A 3-year-old from Honduras peers through a fence at the U.S.-Mexico border while her family waits to apply for asylum. (Jesse Costa/WBUR)
A 3-year-old from Honduras peers through a fence at the U.S.-Mexico border while her family waits to apply for asylum. (Jesse Costa/WBUR)

While the daily news is full of stories about migrants being detained, families being separated and the consequences of the Trump administration’s “zero tolerance” policies, relatively little reporting has focused on the reasons why thousands of Central Americans are fleeing their homes in the first place.

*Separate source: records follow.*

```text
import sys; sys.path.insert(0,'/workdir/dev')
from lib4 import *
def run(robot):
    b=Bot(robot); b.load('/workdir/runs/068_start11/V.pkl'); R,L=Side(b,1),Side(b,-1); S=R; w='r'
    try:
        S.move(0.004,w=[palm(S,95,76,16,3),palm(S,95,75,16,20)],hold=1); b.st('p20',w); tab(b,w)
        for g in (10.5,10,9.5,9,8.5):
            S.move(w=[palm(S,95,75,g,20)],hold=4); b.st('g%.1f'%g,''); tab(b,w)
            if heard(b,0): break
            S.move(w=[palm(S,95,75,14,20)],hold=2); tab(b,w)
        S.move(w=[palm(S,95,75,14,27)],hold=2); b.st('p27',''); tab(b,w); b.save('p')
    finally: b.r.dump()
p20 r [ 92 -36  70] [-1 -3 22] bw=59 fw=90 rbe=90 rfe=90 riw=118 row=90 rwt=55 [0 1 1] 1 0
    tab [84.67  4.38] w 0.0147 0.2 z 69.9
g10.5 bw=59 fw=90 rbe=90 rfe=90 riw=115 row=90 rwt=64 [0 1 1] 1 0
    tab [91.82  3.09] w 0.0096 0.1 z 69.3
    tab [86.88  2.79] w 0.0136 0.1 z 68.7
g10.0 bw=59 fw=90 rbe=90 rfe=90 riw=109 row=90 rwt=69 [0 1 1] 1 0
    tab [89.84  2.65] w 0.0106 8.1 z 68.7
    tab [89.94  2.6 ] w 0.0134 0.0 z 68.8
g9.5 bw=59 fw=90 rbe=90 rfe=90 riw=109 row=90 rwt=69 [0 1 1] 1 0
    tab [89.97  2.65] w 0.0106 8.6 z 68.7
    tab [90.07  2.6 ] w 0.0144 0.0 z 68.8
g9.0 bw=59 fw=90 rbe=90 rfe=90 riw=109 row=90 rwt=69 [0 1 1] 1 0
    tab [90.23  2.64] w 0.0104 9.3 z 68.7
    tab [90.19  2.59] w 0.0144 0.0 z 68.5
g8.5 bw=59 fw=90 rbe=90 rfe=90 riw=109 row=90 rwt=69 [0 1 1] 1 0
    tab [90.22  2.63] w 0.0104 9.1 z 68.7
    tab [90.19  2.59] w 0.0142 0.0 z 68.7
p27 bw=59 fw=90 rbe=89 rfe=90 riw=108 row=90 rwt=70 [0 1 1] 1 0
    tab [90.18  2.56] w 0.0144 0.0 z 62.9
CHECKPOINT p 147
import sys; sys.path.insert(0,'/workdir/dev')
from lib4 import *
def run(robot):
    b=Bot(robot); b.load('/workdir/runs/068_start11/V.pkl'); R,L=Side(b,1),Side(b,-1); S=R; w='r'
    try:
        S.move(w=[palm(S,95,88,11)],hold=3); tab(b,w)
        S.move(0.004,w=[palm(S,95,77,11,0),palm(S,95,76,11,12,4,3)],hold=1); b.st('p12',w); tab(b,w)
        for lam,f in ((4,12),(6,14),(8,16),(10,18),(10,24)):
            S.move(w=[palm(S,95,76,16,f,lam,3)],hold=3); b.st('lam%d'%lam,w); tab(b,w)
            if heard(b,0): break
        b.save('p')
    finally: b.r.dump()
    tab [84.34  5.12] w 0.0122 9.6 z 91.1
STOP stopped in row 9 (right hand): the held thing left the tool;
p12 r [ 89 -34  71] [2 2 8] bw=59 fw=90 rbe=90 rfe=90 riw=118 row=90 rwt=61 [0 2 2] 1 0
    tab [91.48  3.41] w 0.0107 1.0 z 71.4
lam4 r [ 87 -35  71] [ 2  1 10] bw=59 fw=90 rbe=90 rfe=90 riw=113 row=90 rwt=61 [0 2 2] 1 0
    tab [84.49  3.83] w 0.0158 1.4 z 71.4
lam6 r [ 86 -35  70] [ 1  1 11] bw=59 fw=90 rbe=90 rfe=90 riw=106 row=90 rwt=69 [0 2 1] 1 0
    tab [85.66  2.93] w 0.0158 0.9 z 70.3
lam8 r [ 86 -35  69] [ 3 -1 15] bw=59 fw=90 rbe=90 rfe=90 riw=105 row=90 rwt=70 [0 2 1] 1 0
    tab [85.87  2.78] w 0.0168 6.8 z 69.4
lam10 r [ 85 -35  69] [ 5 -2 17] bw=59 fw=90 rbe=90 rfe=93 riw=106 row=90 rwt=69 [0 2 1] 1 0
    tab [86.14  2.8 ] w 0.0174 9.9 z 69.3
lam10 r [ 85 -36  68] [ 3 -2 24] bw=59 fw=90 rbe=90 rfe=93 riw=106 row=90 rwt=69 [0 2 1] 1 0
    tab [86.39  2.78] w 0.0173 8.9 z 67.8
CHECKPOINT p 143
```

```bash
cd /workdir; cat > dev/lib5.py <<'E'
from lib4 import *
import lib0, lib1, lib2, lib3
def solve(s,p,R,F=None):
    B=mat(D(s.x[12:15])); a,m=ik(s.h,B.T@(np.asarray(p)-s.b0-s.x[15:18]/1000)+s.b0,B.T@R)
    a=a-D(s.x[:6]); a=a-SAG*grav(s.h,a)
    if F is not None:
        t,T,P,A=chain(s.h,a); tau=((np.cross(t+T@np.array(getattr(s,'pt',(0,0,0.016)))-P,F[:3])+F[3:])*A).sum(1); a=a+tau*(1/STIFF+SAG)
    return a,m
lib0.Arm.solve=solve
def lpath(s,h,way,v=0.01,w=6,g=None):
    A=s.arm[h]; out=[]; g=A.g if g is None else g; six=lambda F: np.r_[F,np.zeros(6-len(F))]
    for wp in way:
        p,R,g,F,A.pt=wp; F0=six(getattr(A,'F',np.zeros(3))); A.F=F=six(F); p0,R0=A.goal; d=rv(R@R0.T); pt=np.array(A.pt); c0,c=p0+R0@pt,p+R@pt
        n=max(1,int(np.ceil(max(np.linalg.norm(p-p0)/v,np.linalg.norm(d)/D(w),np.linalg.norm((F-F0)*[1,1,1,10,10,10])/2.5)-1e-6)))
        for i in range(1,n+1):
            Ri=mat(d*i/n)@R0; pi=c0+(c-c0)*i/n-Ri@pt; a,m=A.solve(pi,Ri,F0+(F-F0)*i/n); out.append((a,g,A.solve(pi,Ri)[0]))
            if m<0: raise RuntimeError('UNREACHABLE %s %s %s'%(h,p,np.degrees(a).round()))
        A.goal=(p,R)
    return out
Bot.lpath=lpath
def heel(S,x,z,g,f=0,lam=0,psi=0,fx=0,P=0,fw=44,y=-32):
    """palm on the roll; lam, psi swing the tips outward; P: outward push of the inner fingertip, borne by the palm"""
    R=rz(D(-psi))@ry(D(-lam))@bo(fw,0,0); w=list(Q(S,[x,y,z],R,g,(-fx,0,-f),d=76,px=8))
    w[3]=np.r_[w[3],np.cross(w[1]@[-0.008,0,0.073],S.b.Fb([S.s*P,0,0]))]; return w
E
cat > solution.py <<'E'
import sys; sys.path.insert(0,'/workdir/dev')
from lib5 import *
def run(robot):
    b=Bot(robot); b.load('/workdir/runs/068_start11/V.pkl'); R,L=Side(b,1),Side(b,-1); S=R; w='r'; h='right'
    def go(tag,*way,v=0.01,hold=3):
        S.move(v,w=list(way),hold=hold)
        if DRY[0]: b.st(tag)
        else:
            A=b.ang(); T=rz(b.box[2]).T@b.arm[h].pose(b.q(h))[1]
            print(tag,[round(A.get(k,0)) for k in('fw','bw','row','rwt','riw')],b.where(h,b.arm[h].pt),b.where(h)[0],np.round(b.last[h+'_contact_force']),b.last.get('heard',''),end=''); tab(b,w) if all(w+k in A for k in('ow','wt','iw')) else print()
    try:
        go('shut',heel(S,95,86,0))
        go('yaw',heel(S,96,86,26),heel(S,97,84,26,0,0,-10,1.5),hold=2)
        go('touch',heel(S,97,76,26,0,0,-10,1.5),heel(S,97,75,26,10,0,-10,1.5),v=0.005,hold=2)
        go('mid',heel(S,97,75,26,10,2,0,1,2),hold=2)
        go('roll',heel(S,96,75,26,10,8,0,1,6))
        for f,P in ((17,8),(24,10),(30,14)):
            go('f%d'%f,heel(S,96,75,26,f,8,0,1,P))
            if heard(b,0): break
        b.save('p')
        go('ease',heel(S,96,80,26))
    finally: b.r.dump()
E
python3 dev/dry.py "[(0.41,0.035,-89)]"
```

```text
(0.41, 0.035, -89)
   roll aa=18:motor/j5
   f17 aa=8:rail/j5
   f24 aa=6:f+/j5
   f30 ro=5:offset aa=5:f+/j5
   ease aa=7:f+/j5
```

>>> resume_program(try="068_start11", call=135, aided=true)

My law students and I are completing a three-year research and fieldwork study that provides detailed insight into the reasons migrants from Guatemala, Honduras and El Salvador (known as “the Northern Triangle”) are leaving; why thousands have disappeared over the last decade; and why there has been so little accountability for their fates.

Here is a short summary of what we’ve found.

Portraits of people who were allegedly disappeared by the Guatemalan army lay in front of the cathedral during a protest by human rights activists in Guatemala City on Feb. 24, 2011. (Rodrigo Abd/AP)
Portraits of people who were allegedly disappeared by the Guatemalan army lay in front of the cathedral during a protest by human rights activists in Guatemala City on Feb. 24, 2011. (Rodrigo Abd/AP)

Legacy of U.S. intervention

The factors causing this migration are both historical and recent, but a persistent thread is the legacy of U.S. intervention.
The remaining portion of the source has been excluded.